С детских лет у меня сложился образ писателя — человека чуткого, доброго, умного, совершенно необыкновенного: он все знает о жизни, о людях, и сам он некий маг, кладезь человеческих судеб и чувств. Он обладает тайной — обыкновенными печатными знаками создавать мир, который для тебя реальнее реального. Когда в институтские годы я познакомился с Паустовским, я увидел в нем счастливый облик писателя и человека, близкий к образу чародея, созданного моим детским воображением. Этот замечательный писатель — олицетворение человеколюбия, добра и благородства. Сейчас, пожалуй, нет в нашей литературе другого мастера, который вырастил бы так много учеников. Сколько неизвестных талантов он впервые отметил, скольким он привил любовь к тяжелейшему писательскому труду! Что касается славы, денег, шума и эстрадного успеха, то именно Паустовский всегда внушал нам, своим ученикам, ту самую осторожность, которая необходима, когда в подкованных сапогах идешь по льду. Все чересчур оглушающе-шумное и броское проходит, и остаются книги, и только книги, помогающие людям жить и быть людьми. Талант Паустовского фиксирует наше внимание на прекрасном. Для Паустовского всегда критерий истины — мораль, а критерий морали — прекрасное.
Ведь убыстренный темп современного мира, материальные богатства, накопленные в нем, машины, сумасшедшие скорости, перенаселенные города с их новой архитектурой, непрерывное движение, наконец, власть телевизора и кинематографа — все это порой создает ощущение подмены истинной красоты, замены сущности прекрасного и в реальном мире, и в человеке. Порой нам кажется, что мы познали все, что нас ничем не удивишь. Закат в пролете улицы едва ли заставит нас остановиться на мгновение. Звездное небо уже не кажется нам тайной тайн.

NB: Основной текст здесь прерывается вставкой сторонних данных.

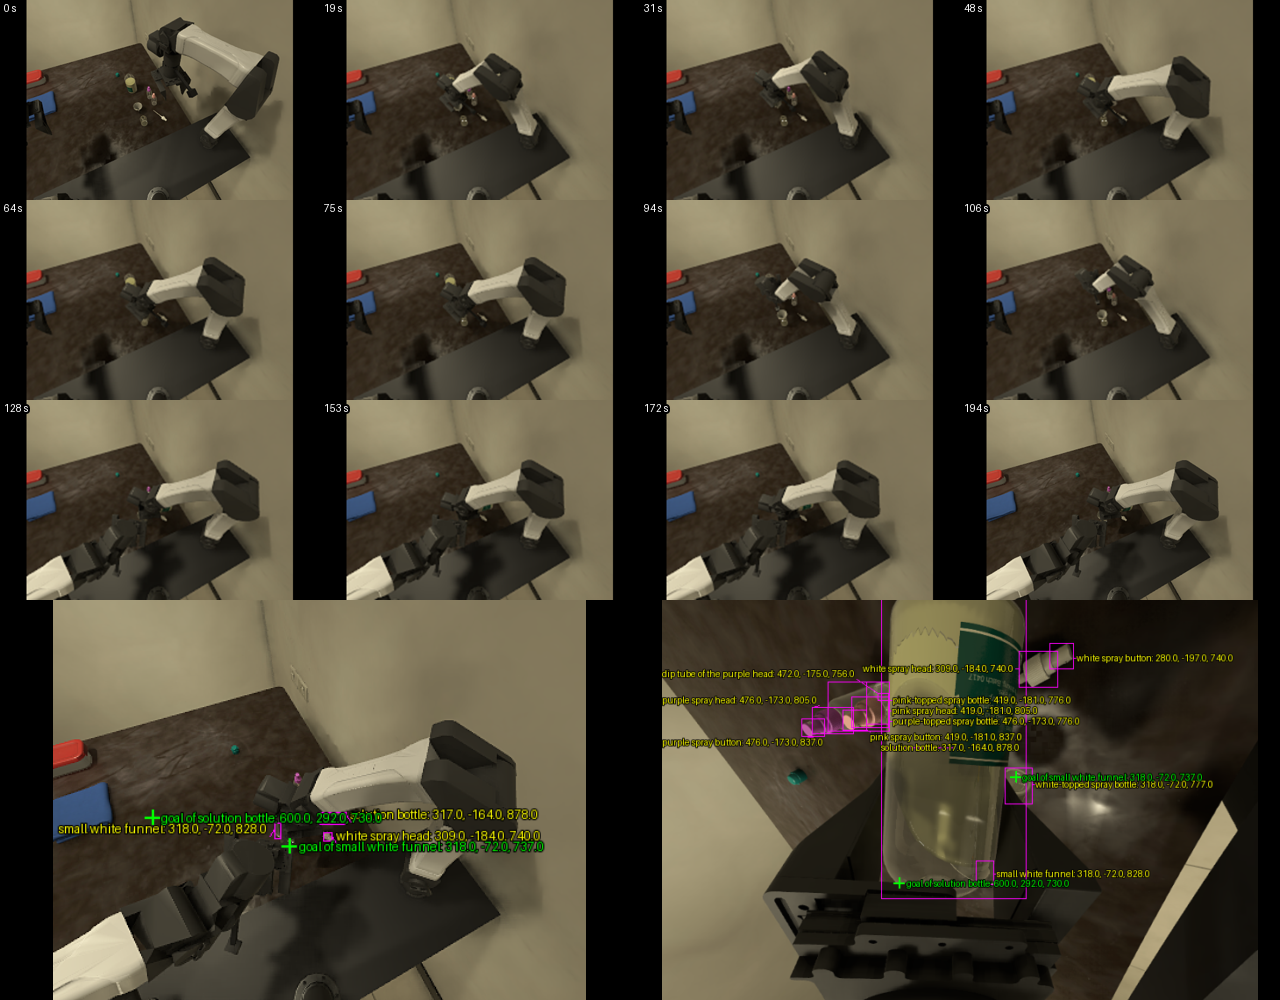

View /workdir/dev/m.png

В буднях повседневных забот, в учащенном жизненном ритме, в шуме, суете мы скользим мимо прекрасного. Мы уверены: истины на нашей ладони, они вроде бы так отчетливо видны, так привычны, что мы устали от них. И в итоге обманываем самих себя. Как бы ни господствовала на земле точная наука, мир и человек в нем еще тайна, к которой мы только прикоснулись. Но если бы некто всезнающий появился на земле и раскрыл вдруг все загадки вселенной, это бы людям мало что дало.